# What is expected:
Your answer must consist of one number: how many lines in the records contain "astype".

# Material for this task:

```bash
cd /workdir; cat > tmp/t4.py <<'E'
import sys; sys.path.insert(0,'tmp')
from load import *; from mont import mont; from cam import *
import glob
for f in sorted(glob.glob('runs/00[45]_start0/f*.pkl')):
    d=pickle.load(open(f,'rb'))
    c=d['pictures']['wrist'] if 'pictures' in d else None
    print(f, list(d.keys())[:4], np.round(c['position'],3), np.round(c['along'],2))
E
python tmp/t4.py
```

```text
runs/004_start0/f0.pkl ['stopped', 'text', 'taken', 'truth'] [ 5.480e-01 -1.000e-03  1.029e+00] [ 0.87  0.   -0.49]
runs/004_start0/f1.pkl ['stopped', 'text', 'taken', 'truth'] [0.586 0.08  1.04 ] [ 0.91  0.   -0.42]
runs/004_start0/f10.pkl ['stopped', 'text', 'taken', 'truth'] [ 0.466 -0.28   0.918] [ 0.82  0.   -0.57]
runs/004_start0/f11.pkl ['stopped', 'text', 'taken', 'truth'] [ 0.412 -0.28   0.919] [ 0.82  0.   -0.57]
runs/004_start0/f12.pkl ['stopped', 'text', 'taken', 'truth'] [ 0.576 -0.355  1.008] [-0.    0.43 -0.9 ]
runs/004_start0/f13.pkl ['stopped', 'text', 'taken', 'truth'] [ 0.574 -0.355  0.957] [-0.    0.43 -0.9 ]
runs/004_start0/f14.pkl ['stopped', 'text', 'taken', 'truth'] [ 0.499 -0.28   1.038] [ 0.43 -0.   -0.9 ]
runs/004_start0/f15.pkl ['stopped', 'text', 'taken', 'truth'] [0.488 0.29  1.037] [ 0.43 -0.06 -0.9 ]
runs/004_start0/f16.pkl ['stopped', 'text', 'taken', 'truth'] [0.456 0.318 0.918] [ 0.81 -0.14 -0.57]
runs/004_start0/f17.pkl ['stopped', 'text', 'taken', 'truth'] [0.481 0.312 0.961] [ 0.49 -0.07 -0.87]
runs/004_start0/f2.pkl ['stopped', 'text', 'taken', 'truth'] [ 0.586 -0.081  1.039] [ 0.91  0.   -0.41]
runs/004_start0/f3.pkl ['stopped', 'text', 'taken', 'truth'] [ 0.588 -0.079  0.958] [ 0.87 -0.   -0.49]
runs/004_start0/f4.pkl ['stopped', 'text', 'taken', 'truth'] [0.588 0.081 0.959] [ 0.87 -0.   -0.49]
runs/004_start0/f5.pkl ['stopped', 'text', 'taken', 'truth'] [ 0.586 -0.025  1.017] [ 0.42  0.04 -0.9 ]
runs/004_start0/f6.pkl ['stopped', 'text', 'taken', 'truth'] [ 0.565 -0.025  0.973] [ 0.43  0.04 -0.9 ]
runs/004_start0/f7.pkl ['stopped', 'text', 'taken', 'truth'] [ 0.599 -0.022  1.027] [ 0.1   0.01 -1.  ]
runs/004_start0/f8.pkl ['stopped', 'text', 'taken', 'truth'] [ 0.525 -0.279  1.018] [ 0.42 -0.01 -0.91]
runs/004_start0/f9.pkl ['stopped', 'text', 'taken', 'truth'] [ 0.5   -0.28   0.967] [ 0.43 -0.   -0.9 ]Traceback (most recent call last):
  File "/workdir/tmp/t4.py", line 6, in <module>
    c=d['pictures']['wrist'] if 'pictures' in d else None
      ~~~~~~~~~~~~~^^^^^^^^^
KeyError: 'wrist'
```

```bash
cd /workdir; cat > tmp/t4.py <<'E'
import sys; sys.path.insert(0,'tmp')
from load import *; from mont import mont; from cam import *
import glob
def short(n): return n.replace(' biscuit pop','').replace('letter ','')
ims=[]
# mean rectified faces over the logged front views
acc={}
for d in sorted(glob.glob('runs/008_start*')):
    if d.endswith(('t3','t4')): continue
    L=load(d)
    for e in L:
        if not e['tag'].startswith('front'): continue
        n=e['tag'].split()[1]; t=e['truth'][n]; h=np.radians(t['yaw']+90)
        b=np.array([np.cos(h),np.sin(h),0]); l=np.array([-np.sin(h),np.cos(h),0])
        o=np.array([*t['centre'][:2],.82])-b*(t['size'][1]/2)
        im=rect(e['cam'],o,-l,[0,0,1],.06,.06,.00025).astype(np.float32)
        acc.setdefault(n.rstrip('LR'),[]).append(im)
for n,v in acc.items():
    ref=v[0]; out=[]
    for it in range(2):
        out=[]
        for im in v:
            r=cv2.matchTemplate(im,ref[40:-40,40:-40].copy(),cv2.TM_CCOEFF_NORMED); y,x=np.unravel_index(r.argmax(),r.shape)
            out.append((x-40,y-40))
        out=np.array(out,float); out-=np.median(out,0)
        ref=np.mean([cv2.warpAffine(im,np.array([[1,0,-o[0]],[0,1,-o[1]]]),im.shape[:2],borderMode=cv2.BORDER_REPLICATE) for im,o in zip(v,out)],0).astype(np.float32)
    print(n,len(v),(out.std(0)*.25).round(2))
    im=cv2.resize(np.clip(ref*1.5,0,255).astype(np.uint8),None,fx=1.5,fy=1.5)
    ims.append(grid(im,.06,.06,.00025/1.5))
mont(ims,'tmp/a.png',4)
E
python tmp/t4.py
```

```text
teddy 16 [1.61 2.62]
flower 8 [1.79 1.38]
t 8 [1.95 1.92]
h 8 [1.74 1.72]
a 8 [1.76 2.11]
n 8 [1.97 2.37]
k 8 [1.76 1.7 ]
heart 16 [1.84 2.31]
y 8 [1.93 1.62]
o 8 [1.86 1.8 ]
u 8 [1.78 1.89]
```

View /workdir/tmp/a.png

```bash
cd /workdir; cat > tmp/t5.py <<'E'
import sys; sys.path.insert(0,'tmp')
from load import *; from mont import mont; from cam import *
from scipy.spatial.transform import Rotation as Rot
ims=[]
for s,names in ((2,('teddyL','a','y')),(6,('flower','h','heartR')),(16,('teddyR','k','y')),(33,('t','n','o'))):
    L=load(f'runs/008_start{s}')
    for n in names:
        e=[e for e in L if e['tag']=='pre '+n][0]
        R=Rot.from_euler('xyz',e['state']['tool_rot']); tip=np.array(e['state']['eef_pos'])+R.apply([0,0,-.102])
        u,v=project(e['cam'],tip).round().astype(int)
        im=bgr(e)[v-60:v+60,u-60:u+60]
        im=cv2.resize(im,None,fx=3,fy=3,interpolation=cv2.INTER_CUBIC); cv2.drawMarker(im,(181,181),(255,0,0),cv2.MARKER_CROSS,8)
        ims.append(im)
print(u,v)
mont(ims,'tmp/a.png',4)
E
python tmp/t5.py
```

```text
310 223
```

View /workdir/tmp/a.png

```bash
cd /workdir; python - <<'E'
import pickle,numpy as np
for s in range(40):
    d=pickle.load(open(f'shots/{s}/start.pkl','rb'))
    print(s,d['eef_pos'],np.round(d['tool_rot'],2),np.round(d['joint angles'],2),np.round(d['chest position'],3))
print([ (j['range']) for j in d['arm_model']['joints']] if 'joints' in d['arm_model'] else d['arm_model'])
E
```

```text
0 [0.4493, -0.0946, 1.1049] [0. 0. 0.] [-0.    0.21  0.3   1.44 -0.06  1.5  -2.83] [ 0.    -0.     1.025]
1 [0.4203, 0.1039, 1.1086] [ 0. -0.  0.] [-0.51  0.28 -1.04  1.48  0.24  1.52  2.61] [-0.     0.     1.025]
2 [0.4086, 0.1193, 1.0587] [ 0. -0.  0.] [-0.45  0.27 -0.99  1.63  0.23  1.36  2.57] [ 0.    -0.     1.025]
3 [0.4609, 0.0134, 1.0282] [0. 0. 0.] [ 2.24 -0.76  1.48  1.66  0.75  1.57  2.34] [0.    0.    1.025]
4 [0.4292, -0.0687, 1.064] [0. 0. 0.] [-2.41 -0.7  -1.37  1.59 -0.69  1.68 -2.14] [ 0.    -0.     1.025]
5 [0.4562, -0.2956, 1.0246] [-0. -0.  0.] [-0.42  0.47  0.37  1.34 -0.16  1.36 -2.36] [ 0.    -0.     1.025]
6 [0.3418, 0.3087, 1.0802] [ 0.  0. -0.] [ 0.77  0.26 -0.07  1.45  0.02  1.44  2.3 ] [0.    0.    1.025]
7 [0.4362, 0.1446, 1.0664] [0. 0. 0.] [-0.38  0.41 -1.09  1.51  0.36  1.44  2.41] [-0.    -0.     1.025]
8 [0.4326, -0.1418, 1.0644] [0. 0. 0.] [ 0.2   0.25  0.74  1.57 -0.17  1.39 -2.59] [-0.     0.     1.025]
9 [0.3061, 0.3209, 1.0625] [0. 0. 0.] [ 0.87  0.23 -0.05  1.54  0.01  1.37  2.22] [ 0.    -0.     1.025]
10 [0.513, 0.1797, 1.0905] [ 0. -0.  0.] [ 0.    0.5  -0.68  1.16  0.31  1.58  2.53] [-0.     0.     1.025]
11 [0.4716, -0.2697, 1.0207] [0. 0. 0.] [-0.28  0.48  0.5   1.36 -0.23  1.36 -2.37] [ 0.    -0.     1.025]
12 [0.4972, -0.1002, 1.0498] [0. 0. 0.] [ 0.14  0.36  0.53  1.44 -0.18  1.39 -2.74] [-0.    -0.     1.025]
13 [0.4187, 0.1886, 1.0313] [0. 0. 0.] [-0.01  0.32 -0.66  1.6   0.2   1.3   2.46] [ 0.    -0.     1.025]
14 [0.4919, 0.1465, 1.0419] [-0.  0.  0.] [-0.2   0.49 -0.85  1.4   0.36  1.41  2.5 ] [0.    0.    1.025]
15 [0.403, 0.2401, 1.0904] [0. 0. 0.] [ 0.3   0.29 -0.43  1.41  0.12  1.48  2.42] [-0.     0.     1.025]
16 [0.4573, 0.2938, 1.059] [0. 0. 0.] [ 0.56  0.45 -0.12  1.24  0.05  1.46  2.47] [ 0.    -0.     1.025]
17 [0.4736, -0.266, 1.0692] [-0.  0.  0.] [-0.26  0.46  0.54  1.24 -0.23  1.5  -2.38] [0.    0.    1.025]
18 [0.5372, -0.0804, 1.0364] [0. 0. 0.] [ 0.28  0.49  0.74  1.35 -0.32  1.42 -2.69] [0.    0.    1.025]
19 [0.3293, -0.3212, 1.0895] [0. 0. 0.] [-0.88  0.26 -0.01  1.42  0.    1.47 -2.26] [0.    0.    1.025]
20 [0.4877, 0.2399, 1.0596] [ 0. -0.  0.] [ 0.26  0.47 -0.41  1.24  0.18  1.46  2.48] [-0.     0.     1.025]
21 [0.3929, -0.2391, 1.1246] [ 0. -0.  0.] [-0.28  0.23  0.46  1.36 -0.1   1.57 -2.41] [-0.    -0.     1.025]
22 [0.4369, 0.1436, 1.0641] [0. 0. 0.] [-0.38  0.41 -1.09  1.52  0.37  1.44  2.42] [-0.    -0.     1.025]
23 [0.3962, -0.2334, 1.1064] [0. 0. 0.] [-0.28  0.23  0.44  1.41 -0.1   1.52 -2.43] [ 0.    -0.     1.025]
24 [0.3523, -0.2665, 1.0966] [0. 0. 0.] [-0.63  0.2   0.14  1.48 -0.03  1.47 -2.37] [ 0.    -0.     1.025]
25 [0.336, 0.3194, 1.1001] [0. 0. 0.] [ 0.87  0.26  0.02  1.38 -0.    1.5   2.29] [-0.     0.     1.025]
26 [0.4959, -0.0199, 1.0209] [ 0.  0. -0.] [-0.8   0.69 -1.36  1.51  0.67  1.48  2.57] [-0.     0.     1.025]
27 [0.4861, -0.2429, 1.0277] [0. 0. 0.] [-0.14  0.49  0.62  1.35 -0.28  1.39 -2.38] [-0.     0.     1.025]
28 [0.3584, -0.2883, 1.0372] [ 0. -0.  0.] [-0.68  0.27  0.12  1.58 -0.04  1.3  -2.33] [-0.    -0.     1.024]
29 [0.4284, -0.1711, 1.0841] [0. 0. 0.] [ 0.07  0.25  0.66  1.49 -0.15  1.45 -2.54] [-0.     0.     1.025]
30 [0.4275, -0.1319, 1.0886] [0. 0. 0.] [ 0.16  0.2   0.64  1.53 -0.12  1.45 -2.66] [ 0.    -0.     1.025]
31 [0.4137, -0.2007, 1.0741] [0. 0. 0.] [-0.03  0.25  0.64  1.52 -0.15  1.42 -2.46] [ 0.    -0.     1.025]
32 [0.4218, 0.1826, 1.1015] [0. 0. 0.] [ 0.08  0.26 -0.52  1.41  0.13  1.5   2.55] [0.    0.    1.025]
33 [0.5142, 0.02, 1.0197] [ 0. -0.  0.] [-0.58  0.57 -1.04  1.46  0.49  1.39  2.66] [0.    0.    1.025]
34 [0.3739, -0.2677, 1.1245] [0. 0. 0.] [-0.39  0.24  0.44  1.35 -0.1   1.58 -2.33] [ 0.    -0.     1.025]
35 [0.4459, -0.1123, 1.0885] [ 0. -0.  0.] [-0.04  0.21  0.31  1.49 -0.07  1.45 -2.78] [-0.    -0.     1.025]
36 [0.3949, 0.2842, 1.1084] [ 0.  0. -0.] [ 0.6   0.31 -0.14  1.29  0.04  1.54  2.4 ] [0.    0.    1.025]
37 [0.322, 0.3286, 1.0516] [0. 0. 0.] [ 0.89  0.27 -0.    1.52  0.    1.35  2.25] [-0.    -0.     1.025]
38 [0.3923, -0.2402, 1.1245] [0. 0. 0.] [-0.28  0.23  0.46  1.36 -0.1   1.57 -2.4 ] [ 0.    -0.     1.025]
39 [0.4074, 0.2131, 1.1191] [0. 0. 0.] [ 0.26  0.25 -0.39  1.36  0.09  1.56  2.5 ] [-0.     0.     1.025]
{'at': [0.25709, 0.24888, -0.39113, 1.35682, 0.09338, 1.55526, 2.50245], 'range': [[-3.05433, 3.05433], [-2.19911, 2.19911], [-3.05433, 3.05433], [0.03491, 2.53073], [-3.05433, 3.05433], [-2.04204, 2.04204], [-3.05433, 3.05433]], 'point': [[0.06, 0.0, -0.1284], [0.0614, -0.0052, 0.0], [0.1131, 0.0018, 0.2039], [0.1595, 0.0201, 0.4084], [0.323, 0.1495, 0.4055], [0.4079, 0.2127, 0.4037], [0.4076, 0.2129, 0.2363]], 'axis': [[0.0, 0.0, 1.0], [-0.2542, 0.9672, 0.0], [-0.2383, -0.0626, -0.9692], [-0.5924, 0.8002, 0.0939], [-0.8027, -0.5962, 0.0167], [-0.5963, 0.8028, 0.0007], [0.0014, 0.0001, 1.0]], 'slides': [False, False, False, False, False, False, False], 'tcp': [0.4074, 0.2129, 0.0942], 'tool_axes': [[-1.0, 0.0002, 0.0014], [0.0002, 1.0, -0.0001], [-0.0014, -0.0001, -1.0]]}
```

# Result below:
4